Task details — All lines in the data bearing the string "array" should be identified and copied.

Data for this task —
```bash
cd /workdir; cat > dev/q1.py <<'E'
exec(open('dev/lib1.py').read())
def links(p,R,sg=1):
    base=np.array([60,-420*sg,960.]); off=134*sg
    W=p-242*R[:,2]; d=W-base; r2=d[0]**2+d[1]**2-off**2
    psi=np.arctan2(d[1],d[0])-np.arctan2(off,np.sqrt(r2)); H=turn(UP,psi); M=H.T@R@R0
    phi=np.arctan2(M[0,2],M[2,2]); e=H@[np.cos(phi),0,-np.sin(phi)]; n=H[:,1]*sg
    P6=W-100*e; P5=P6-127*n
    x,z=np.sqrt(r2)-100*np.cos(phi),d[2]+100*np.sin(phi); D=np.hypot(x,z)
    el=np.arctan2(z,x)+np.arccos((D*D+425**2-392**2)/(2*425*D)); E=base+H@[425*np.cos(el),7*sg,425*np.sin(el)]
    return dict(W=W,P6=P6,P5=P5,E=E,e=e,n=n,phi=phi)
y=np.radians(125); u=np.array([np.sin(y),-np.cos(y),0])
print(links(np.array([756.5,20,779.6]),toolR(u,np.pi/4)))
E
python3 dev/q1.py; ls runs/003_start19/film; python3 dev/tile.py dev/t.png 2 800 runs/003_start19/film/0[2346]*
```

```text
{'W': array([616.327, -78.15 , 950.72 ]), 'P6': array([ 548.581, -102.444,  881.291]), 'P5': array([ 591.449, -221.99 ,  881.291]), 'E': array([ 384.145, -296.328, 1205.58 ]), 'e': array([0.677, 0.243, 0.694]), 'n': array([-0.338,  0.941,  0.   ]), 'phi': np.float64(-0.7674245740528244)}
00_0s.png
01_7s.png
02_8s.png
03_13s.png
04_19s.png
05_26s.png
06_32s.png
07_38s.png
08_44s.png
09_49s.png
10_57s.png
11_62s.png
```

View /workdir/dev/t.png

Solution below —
    base=np.array([60,-420*sg,960.]); off=134*sg
y=np.radians(125); u=np.array([np.sin(y),-np.cos(y),0])
print(links(np.array([756.5,20,779.6]),toolR(u,np.pi/4)))
{'W': array([616.327, -78.15 , 950.72 ]), 'P6': array([ 548.581, -102.444,  881.291]), 'P5': array([ 591.449, -221.99 ,  881.291]), 'E': array([ 384.145, -296.328, 1205.58 ]), 'e': array([0.677, 0.243, 0.694]), 'n': array([-0.338,  0.941,  0.   ]), 'phi': np.float64(-0.7674245740528244)}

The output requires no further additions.